A soft-spoken man who let his works do the talking. That is how artist Ganesh Pyne, who passed away in Kolkata on Tuesday following a heart attack will be remembered. He leaves behind a trail of memories and indelible works that stand out as milestones in Indian modern art. He left an imprint on his peers and left the younger generation overawed.

Among the youngsters was noted artist Sanjay Bhattacharya. In 1978, when Sanjay was in his second year at Kolkata’s Government College of Art & Craft, he saw a study by artist Ganesh Pyne and remembers being mesmerised by it for days. He remembers it vividly. “In a blue colour wash work, he had shown a woman reading in the light of a table lamp. I was stunned by that work. It was a marvellous study. Those days the trend was that as you passed out [of college], you would leave behind a few works of yours for the students of subsequent batches. This was one of the works, Ganesh Pyne had left behind.”

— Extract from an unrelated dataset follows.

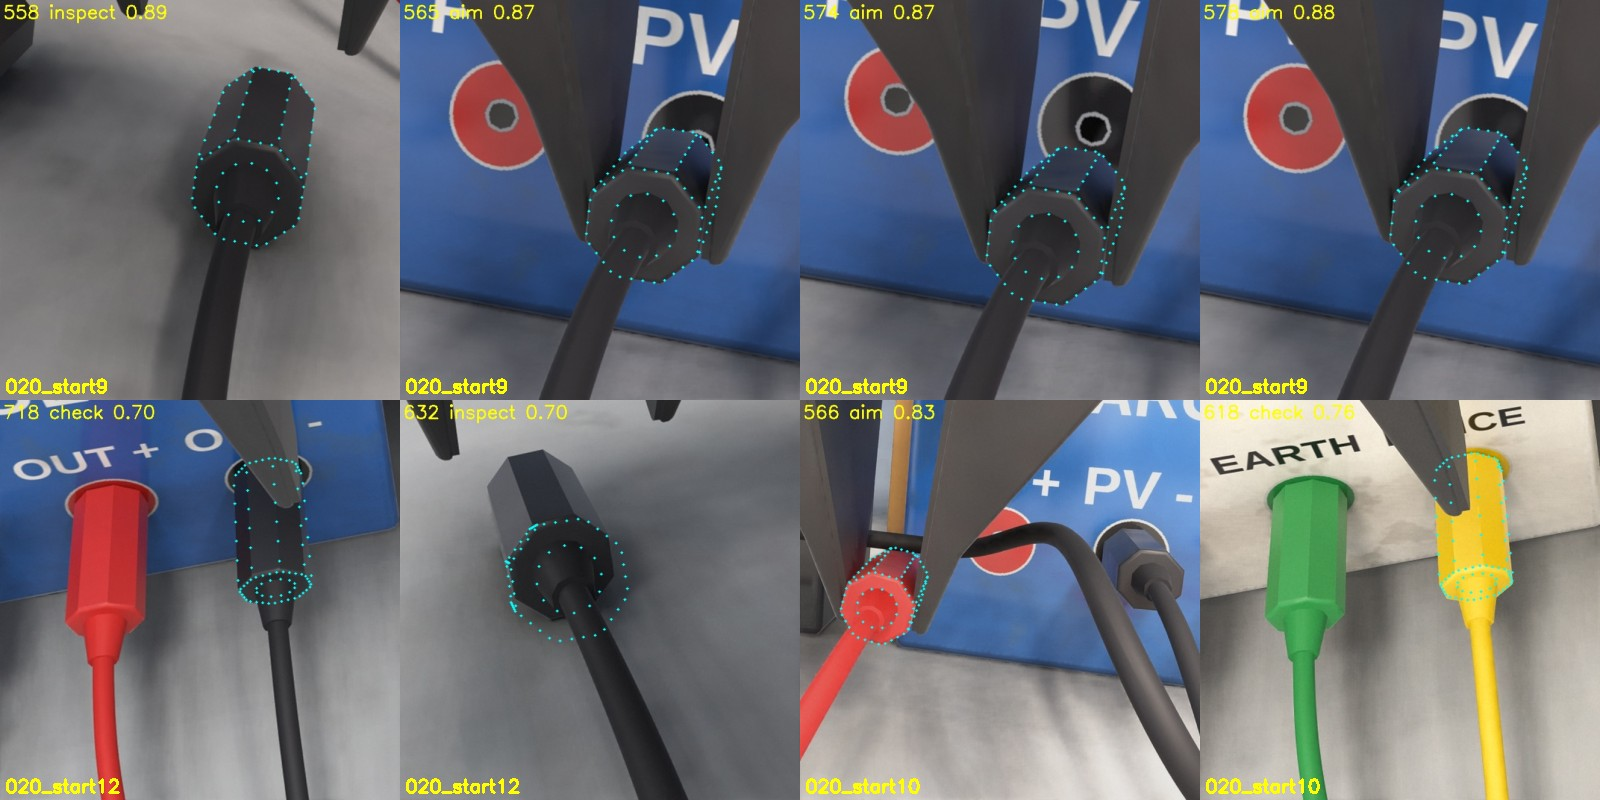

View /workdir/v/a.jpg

His peers, gallerists and critics remember him as an extremely humble and shy person who excelled as an artist. “He was one of the most polite artists I have ever met. Very unassuming with no airs about himself but technically he was so sound. I have not seen anybody else make a ‘line’ the way he did,” adds Sanjay.

Eminent art critic and art writer Ella Datta concurs: “His drawings were so phenomenal. His lines were strong and sharp. He created angular figures with a lot of shadows through crosshatching.”

Datta says that the artist figures in a lot of significant collections in Delhi and Mumbai and abroad, notably in the Herwitz Collection owned by the American couple Chester and Davida Herwitz, who have built a major collection of modern Indian art. In the 1960s, she reveals, even the legendary violinist Yehudi Menuhin bought his work.

“Although Pyne was inspired by Gaganendranath and Abanindranath Tagore, he started his own visual vocabulary in the early 1960s. There was a change in his figuration from the naturalistic earlier paintings to the somewhat stylised angular form,” she adds.

One of the founding members of the Society of Contemporary Artists, he hardly held solo exhibitions and mostly showcased his work in group shows. Sanjay says that not every artist can sketch but “his preliminary works were so strong and flawless. Not many artists would exhibit their sketches or jottings but he had a number of exhibitions of such work. In those days when there was no concept of market, only two artists would sell — Ganesh Pyne and Bikash Bhattacharya.”

Though he began with water colours, Pyne moved to gouache and tempera, a medium which became his forte.

The melancholy, alienation and pain that underlined his art came from the communal riots of Calcutta that hit the city in 1946. The anguish and suffering of the tragedy that the artist experienced found an outlet on his canvas. “This entire sense of melancholy and pathos that you see seeping through all of his works is coming from the tragedy. It also made him the person he was, reticent and quiet,” says Kishore Singh, head of publication and exhibition at the Delhi Art Gallery (DAG). DAG has a sizeable Ganesh Pyne collection.

“I was very frustrated when I came out of art college. There was no market and I remember meeting Ganesh Pyne at an exhibition and he said, ‘The world will not allow you to paint but an artist has to paint.’ In fact, after he told me that, I went back to my art with full faith and came out with a show,” recalls Sanjay.

Art show

As a tribute to the artist, Vadehra Art Gallery is holding an exhibition of his works in New Delhi till March 30. The lines, the colours are not fading away anytime soon.